По вечерам иногда приезжал он на речку еще раз — верхом на лошади. Сын соседа Мустафы–ага Мукаш работал в колхозе бригадиром и, как истинный казах, любил лошадей, даже собственного скакуна для байги имел. На областной байге чабаны предлагали за вороного Каракоза на выбор «жигули», что стояли тут же, у ворот ипподрома. Но Мукаш даже не глядел с высоты скакуна на лаково–цветной ряд. Мустафа–ага и давал Фуату выезжать по вечерам Каракоза, потому что началась уборка, и Мукаш дневал и ночевал в поле — не до коня было.

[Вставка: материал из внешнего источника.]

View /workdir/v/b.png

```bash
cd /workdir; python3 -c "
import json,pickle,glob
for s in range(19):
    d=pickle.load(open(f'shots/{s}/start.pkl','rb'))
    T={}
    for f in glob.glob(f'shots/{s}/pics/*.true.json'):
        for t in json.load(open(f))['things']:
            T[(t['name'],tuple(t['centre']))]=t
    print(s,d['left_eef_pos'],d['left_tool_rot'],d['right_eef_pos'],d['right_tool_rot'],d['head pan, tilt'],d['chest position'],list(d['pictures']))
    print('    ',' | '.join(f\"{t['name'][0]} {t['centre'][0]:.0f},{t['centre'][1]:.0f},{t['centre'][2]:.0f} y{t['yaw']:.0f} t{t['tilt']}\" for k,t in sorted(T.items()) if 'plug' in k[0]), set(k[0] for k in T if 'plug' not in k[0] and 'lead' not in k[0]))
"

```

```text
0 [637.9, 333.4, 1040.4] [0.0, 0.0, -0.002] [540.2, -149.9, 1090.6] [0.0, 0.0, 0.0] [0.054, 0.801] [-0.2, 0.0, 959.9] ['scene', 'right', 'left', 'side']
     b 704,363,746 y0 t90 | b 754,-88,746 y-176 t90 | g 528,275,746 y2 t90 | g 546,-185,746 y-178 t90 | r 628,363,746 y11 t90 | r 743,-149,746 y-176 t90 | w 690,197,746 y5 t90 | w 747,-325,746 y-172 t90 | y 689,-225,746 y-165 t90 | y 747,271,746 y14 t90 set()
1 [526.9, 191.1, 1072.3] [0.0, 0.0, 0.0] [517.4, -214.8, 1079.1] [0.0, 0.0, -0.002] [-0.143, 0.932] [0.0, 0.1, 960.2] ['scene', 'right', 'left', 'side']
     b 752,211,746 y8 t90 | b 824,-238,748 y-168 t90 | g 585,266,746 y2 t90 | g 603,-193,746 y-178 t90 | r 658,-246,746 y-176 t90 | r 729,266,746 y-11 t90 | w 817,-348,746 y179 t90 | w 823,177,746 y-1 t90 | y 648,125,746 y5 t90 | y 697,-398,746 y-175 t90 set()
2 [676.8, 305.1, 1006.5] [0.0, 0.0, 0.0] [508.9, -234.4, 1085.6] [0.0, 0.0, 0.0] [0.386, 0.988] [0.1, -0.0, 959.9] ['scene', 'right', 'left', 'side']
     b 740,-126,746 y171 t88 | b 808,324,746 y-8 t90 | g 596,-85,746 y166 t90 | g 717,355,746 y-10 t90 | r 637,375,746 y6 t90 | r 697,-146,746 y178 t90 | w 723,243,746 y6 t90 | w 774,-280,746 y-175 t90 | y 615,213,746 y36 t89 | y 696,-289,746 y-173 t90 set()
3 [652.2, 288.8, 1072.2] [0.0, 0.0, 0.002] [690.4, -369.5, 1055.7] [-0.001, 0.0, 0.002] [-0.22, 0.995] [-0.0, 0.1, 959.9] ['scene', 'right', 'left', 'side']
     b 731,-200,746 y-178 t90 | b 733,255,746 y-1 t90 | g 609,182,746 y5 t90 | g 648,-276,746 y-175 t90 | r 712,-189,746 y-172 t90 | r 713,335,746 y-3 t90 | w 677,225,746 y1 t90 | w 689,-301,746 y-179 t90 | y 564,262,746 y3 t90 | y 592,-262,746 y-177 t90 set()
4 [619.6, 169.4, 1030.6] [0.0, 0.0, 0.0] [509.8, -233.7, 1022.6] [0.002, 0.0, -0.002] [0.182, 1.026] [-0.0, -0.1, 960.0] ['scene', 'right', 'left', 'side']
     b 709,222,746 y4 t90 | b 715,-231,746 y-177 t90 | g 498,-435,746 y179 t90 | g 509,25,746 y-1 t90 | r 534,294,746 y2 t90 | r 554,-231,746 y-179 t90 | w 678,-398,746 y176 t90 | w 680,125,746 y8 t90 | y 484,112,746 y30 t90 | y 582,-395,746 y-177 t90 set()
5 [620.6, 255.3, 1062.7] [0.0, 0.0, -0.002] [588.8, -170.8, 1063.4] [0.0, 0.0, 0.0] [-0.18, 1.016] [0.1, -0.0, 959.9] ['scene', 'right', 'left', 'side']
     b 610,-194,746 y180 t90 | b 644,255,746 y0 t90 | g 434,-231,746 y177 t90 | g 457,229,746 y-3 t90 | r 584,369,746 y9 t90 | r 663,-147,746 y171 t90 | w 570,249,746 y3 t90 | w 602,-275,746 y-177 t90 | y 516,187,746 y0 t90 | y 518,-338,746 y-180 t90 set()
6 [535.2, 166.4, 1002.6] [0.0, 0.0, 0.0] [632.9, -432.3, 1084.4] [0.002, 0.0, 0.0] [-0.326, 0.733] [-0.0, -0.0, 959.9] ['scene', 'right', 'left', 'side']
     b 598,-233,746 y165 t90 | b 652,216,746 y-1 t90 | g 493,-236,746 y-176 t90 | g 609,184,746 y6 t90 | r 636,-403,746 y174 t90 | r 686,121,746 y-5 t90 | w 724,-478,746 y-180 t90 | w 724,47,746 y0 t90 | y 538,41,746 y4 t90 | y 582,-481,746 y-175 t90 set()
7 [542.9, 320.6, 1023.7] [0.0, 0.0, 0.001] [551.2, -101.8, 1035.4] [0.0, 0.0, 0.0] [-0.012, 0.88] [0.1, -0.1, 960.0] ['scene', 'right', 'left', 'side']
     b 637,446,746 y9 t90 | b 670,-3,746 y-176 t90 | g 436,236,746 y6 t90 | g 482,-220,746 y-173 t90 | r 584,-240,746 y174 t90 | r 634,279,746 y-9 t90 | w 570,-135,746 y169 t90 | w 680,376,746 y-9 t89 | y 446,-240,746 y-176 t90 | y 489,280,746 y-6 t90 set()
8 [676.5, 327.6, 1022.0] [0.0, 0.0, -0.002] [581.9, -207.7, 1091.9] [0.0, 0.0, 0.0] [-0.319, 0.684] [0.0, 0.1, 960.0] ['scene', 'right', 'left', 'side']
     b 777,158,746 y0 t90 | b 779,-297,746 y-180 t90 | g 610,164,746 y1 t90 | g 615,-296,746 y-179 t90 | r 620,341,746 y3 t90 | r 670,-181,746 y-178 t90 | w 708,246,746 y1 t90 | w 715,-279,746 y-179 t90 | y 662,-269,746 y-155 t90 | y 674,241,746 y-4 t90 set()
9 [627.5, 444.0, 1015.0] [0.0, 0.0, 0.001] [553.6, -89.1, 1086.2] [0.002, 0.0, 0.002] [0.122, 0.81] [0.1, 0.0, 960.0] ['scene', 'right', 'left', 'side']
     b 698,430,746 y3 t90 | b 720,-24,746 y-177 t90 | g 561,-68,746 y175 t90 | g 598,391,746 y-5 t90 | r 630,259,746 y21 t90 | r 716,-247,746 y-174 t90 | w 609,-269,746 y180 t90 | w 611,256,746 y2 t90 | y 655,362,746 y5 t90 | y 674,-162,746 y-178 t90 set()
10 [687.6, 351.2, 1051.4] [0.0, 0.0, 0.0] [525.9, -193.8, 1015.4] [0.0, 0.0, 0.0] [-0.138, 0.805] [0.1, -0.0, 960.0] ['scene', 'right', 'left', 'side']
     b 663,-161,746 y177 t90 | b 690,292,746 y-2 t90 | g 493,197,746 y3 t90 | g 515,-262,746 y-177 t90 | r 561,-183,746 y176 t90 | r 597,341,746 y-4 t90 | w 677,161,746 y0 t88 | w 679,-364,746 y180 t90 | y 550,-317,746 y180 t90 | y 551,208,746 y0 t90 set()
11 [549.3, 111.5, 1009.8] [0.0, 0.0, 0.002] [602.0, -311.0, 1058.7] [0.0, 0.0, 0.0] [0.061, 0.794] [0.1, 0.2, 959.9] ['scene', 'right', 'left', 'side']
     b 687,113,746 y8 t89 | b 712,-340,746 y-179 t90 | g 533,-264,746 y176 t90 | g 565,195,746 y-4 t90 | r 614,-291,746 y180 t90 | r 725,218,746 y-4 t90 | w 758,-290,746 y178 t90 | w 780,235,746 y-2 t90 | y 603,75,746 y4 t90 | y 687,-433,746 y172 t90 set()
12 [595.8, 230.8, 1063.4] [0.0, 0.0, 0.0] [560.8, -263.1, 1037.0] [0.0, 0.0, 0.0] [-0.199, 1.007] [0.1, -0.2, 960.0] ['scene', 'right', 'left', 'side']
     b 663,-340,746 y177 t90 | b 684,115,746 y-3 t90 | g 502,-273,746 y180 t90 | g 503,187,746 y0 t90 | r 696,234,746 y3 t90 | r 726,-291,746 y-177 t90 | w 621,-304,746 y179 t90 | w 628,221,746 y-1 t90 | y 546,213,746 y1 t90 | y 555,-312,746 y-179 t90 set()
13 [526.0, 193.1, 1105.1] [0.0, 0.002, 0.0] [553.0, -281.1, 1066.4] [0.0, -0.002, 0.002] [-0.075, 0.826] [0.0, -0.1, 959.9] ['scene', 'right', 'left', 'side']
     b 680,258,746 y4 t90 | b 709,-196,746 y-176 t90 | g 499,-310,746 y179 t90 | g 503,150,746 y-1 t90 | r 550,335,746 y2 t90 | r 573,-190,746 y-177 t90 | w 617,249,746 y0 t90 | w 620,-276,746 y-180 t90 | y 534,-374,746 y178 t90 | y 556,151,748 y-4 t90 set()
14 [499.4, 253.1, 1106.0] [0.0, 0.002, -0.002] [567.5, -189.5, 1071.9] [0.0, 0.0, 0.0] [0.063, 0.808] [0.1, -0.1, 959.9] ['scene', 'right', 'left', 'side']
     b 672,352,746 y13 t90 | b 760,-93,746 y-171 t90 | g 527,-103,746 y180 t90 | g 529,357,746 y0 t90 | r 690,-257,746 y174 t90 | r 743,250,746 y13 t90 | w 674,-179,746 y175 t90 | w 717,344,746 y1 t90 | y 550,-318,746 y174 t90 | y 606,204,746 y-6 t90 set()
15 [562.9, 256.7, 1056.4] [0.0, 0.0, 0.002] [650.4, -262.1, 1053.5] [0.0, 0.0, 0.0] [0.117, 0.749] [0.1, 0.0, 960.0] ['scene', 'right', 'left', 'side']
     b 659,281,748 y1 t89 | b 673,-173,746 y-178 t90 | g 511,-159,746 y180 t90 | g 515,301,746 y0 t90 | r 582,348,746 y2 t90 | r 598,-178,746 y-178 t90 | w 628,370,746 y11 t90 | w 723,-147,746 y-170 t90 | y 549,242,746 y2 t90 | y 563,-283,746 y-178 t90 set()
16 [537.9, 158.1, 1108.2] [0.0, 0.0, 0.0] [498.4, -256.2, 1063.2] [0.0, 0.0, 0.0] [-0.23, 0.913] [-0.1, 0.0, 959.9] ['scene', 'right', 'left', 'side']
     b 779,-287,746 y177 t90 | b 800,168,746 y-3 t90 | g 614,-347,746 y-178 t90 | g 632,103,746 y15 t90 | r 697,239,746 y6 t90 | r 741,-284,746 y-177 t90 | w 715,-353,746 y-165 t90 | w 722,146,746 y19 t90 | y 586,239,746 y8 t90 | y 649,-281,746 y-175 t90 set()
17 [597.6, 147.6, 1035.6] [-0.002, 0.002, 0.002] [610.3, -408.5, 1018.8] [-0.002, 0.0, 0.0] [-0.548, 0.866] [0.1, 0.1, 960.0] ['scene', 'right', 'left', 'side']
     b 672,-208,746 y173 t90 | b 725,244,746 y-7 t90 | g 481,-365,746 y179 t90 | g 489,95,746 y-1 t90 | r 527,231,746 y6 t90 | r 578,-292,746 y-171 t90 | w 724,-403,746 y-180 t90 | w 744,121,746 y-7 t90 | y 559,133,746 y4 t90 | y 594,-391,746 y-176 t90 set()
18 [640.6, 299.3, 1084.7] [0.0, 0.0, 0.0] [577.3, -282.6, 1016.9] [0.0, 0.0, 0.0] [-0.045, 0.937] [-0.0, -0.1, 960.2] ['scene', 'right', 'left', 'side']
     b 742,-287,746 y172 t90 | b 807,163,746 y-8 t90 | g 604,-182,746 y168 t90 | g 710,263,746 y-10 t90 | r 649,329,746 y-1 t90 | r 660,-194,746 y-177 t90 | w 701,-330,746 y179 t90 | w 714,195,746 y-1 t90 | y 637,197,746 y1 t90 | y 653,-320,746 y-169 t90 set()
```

Перед самым отъездом Фуата Мансуровича Мукаш принес печальную весть о Мустафе–ага. Мать доила корову, а Фуат, рано проснувшийся, вызвался выгнать ее в стадо, хотел в последние дни хоть чем-то помочь.
— Умер отец, умер Мустафа–ага,— сказал неожиданно объявившийся во дворе Мукаш. Осунулся, почернел, неся из двора во двор печальную весть, этот красавец, весельчак и первый джигит.
Мать пошла будить отчима, а когда Фуат Мансурович вернулся, уведя Зорьку на выгон, Исмагиль–абы правил во дворе лопаты, штыковую и грабарку, тут же рядом на земле лежал лом. Пойти копать могилу Мустафе–ага вызвался и Фуат Мансурович.
— Иди, иди, сынок,— сказала Минсафа–апа и тут же вынесла из дома рублей двадцать денег, трешками и рублями.— Иди, посмотришь на последних наших стариков, ты должен их помнить. Отца твоего ровесники они. Когда еще приедешь сюда… Попрощайся с аксакалами… А деньги, деньги раздай, когда они молиться будут, обычай такой, пусть помолятся за Мустафу–агая, мир праху его, добрый человек, хороший сосед был…
Из переулков, улиц тянулись люди с лопатами к заовражному кладбищу. Кто-то из седобородых уже определил последнее место Мустафы–ага на земле, и теперь, прежде чем начать рыть могилу, поджидали стариков, совершавших утренний намаз. Да ждали еще муллу, бывшего шофера, пенсионера Зияутдина–бабая. Как бы ни жил, кем бы ни был человек, хоронить его надо тихо, покойно, без суеты, а медь, оркестры, речи менее всего подходят к такому случаю, единодушно считали аксакалы Мартука.
Вряд ли истово верили в бога собравшиеся здесь старики, вчерашние поденщики, разнорабочие, гуртоправы, месяцами перегонявшие стада на далекие мясокомбинаты Семипалатинска. Да и «мулла» Зияутдин едва ли знал более одной–двух молитв, которые, наверное, вызубрил, когда общество возложило на него, единственного грамотного старика, столь важную миссию.